Weekly News Update 

WASHINGTON, D.C. November 7, 2014



TO: NCSEJ Leadership and Interested Parties

FROM: Stephen M. Greenberg, Chairman;
Alexander Smukler, NCSEJ President;
Mark B. Levin, NCSEJ Executive Director
Dear Friend,

Georgian Prime Minister Irakli Garibashvili fired Defense Minister Irakli Alasania this week, triggering a major political crisis. Several pro-European government ministers, including Foreign Minister Maia Panjikidze, have since resigned, protesting Alasania's dismissal and other policies of the Prime Minister. Concerns are growing about the targeting of pro-Western politicians, and Georgia's future political course overall. The update includes several articles analyzing these latest developments.

An annual nationalist march took place on Tuesday in Moscow, on Russia's official Unity Day. Analysts point out that while turnout for the march was lower than in previous years, nationalism is in fact growing among the Russian population. Nationalism has become a key tenet of President Putin' ideology that emphasizes conservative values, patriotism, and anti-Americanism.
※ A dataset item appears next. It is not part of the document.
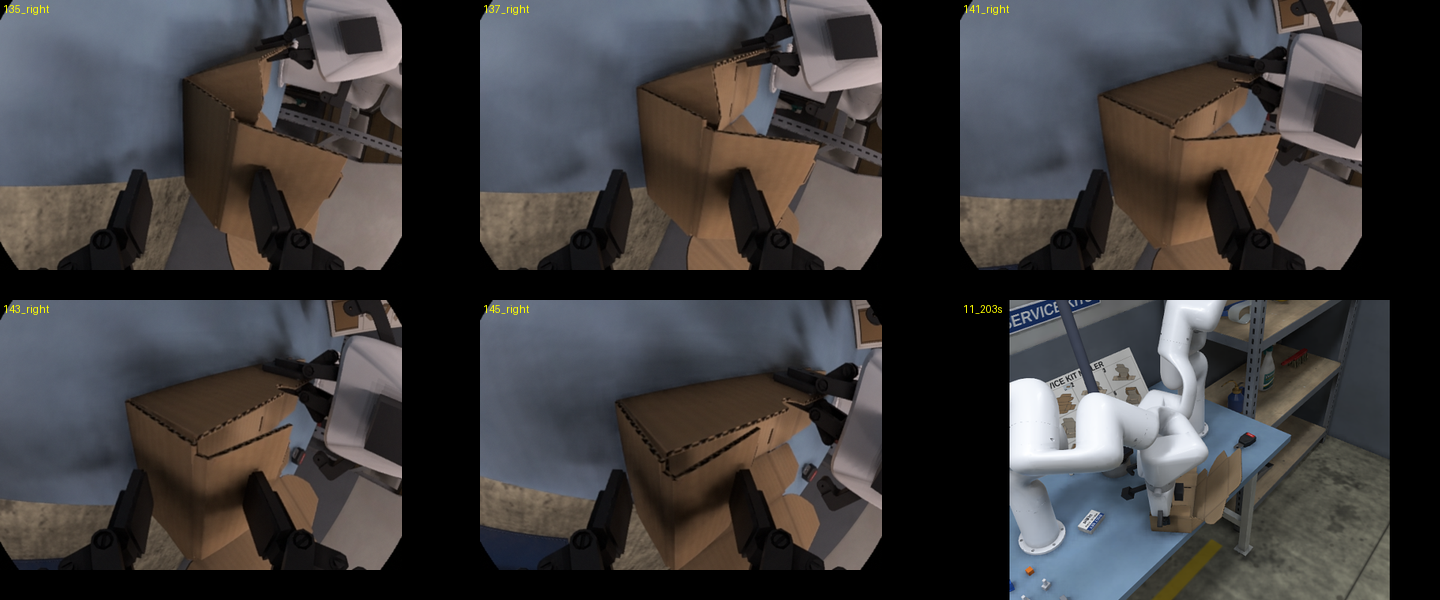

An even more radical nationalism is also on the rise in Russia. I would like to highlight a New York Times op-ed by Masha Gessen that reviews anti-immigrant and other radical nationalist sentiments the Kremlin uses to justify its foreign and domestic policies.

One of the most disturbing examples is a recent article published by popular news site (now under new Kremlin-backed management), which 'investigated' the ethnic background of wealthy Russians, identifying Jews, Ukrainians, Azeris, Armenians, and other 'non-Russian ethnicities' as holding a disproportionate amount of wealth. Such rhetoric in public discourse that encourages ethnic hatred and xenophobia is a dangerous development.

In a controversial statement this week, President Putin defended the Soviet Union's World War II-era pact with Nazi Germany, saying there was nothing wrong with this agreement. This is another example how Russian authorities are increasingly using historical events to bolster domestic support and justify Russian foreign policy.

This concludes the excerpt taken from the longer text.